The trial had one takeaway that Dr. Svenningsson is eager to disseminate: Both rituximab and dimethyl fumarate were more effective than the researchers had expected, and he thinks that is because highly effective treatments were started so early. On average, treatment with one of the highly effective treatments slowed relapses after just more than one year of disease duration.
“This strengthens the concept that we have been working on in Sweden for many years, that very early treatment with highly effective treatment is an extremely effective way of shutting down MS,” he said. “There are still things that you have to work with for the patient, but we almost never have to worry about new relapses or new lesions in our patients. We have known this for several years, but now it's also formally demonstrated.”
Sweden is one of several European countries prioritizing rituximab for MS.
“Germany is very close to not only allowing the use of rituximab without any prior authorization requests but also adding an additional fee for safety monitoring, which could be viewed as an incentive to use it,” Dr. Langer-Gould said.

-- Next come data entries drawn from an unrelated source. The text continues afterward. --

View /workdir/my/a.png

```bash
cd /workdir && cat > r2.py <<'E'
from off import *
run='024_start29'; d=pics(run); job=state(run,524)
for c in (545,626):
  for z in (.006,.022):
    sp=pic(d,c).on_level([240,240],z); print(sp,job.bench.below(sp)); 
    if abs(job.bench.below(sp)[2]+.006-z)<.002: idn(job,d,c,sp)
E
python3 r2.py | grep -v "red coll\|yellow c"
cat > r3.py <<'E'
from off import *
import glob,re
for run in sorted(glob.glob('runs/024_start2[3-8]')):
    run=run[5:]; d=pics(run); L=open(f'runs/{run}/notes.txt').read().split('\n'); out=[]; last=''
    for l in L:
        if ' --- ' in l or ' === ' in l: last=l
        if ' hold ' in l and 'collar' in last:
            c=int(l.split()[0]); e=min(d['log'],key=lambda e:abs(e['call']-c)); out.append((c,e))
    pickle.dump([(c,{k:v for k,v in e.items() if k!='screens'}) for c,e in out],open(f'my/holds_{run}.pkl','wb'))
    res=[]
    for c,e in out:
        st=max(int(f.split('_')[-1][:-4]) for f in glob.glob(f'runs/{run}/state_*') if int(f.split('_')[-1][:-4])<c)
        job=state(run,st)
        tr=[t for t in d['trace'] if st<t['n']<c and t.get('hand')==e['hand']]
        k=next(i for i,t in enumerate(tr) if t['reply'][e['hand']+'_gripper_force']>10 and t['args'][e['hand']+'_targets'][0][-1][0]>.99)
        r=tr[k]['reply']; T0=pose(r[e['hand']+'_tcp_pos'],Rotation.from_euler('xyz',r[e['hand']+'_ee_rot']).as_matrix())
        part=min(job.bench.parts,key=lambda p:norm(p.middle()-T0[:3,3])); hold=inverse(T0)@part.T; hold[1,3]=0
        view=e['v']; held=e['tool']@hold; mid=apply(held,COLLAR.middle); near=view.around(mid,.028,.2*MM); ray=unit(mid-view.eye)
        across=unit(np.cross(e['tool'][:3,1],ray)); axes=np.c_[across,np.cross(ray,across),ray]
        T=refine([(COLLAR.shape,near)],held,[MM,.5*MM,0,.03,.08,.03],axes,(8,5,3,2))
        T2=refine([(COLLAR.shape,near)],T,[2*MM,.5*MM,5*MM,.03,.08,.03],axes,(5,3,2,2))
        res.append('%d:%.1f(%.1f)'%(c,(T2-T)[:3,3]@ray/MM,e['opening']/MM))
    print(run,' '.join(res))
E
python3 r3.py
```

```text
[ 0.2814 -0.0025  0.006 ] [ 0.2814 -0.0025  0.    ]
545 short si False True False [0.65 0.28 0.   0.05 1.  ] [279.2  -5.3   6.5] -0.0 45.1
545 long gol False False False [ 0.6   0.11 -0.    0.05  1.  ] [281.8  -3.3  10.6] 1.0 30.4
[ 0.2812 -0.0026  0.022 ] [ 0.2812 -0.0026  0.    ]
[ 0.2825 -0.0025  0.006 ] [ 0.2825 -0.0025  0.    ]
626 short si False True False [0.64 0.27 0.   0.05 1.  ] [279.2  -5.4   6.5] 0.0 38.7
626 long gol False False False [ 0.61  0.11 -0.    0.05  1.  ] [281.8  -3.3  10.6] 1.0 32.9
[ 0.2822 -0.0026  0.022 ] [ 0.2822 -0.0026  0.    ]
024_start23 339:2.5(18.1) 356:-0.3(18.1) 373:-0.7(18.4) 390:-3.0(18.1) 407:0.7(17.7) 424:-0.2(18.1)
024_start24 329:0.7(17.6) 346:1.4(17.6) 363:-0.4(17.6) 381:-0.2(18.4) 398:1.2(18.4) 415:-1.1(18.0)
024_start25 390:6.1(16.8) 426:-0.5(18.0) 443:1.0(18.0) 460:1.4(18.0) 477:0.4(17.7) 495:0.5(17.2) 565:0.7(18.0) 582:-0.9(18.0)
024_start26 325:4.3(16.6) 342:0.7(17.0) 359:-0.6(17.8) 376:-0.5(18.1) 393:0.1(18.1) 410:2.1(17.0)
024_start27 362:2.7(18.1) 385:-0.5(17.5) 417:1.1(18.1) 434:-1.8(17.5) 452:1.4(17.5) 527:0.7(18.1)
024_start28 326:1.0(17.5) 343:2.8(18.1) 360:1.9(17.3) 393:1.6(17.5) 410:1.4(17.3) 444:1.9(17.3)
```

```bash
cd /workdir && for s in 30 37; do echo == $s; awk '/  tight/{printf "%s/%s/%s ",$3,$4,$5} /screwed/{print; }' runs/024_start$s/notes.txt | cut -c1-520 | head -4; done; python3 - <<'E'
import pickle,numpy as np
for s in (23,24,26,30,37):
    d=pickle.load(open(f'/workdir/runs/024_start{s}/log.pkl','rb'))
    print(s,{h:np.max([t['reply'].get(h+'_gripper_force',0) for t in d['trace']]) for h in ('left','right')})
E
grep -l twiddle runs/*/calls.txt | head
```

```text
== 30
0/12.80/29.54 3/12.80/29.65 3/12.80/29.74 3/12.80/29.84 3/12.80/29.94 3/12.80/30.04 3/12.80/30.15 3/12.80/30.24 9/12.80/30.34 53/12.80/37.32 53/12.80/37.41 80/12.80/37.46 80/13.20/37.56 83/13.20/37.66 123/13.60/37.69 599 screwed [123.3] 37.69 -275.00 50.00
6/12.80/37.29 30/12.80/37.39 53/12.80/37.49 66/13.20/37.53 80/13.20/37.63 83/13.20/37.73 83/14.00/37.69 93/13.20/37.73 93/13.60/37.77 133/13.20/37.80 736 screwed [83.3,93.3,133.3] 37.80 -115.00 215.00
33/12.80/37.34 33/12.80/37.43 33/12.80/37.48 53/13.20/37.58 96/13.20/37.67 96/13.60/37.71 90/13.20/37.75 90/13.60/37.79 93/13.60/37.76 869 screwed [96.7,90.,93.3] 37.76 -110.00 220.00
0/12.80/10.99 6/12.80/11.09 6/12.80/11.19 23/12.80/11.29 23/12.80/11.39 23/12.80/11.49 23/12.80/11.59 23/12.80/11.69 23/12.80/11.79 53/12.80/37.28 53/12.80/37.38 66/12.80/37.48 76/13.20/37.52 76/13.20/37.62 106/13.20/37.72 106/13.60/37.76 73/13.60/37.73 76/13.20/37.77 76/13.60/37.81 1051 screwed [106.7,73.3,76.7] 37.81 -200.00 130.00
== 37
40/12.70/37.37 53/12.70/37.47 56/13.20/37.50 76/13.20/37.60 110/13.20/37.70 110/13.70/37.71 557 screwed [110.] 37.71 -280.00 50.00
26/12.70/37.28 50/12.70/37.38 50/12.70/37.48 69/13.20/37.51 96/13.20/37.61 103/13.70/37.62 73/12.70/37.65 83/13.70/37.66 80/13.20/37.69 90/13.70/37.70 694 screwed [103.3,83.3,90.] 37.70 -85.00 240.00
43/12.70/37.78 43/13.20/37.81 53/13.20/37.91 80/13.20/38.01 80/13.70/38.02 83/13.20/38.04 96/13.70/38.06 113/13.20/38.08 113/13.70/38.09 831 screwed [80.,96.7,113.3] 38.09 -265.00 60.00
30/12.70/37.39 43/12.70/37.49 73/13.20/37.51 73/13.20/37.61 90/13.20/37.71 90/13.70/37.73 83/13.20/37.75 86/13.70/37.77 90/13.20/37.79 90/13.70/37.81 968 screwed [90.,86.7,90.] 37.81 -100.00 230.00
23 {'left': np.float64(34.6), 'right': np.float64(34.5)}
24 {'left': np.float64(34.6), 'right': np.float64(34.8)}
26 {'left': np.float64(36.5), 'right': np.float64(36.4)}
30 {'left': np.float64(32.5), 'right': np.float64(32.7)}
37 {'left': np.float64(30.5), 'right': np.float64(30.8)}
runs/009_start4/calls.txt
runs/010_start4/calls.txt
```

“Our decision between using rituximab versus ocrelizumab is predominantly based on who's paying. Our rituximab patients tend to be on Medicaid and Medicare while UnitedHealthcare and Anthem like ocrelizumab.”—DR. ENRIQUE ALVAREZ
Writing in Frontiers in Immunology in 2021, a group of Italian researchers made the case that rituximab should be approved by regulators as a first-line treatment for MS: “An increasing body of evidence from randomized clinical trials and real-world data suggest that rituximab is a highly effective alternative in both relapsing and progressive MS, with a low discontinuation rate, related to a good benefit/risk profile, and a good compliance,” they wrote. “This use could be officially recognized by national regulatory authorities, according to specific procedures, to ensure equal access for patients to a safe and effective option.”
Disclosures
Drs. Gould and Svenningsson had no disclosures. Dr. Cross received honoraria for consulting with Biogen, EMD Serono, Novartis, Horizon, Jazz Pharmaceuticals, Janssen, Bristol Myers Squibb, and Genentech/Roche TG Therapeutics. She received support from EMD Serono for travel to a meeting.